Videocamere sul luogo di lavoro:non basta il consenso dei dipendenti

di Nunzia Pirro

La Suprema Corte torna a pronunciarsi in merito all’annoso tema dell’installazione di sistemi di videosorveglianza nelle aziende per il controllo dei dipendenti.

L’argomento è di grande attualità ma allo stesso tempo estremante delicato per gli aspetti che va a trattare: privacy, diritti sindacali, tutela dei lavoratori e dei datori di lavoro.

Con la sentenza n 38882/2018 la Corte di Cassazione- sezione penale ha sancito un principio fondamentale rafforzando il vigente orientamento giurisprudenziale. Invero per poter installare impianti di videosorveglianza per il controllo dei lavoratori non basta ottenere il consenso degli stessi: “il consenso del lavoratore all’installazione di un’apparecchiatura di videosorveglianza, in qualsiasi forma (scritta od orale) prestato, non vale a scriminare la condotta del datore di lavoro che abbia installato i predetti impianti in violazione delle prescrizioni dettate dalla fattispecie incriminatrice”.

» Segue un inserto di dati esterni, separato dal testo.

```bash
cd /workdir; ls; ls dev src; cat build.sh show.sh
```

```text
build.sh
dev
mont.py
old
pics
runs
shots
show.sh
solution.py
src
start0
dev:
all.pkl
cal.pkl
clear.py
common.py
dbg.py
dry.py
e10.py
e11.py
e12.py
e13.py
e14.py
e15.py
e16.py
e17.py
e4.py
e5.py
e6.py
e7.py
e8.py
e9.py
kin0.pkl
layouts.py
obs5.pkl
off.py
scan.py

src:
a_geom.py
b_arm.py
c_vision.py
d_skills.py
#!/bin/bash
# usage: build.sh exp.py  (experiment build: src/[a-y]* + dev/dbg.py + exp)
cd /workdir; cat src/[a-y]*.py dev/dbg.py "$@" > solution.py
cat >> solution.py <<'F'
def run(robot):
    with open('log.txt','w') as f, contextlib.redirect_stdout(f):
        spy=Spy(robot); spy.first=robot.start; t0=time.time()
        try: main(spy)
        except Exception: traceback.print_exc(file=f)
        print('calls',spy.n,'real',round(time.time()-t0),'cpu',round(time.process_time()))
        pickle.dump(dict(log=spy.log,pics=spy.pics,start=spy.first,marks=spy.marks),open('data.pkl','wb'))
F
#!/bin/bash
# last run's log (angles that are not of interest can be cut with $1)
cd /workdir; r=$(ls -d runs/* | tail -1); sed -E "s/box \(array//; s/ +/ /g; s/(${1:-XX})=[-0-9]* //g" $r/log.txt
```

La suddetta pronuncia prende le mosse dal ricorso presentato dal titolare di una ditta esercente attività di bar-gelateria, che basava la propria difesa sul consenso rilasciato da parte dei lavoratori come una scriminante: il ricorrente era stato condannato in primo grado per aver agito in spregio all’art. 4 L.300/70 (Statuto dei Lavoratori). Quest’ultimo prescrive, infatti, che le istallazioni di apparecchiature di videosorveglianza, devono essere sempre precedute dall’accordo tra il datore di lavoro e le rappresentanze sindacali dei lavoratori, o, in assenza, dalla richiesta di un provvedimento autorizzativo da parte della Direzione territoriale del lavoro. La ratio di tale procedura, ricordano gli Ermellini nella sentenza in esame, deriva dallo squilibrio tra i lavoratori quali soggetti deboli del rapporto di lavoro subordinato e l’indiscutibile maggiore forza economico-sociale dell’imprenditore: ragion per la quale la procedura codeterminativa sia da ritenersi inderogabile. La Corte ha chiarito che la sproporzione in parola basterebbe al datore di lavoro a fare firmare ai lavoratori, all’atto dell’assunzione, una dichiarazione con cui accettano l’ingresso di qualsiasi tecnologia di controllo per ottenere un consenso viziato, perché ritenuto dal lavoratore stesso condizionante l’assunzione.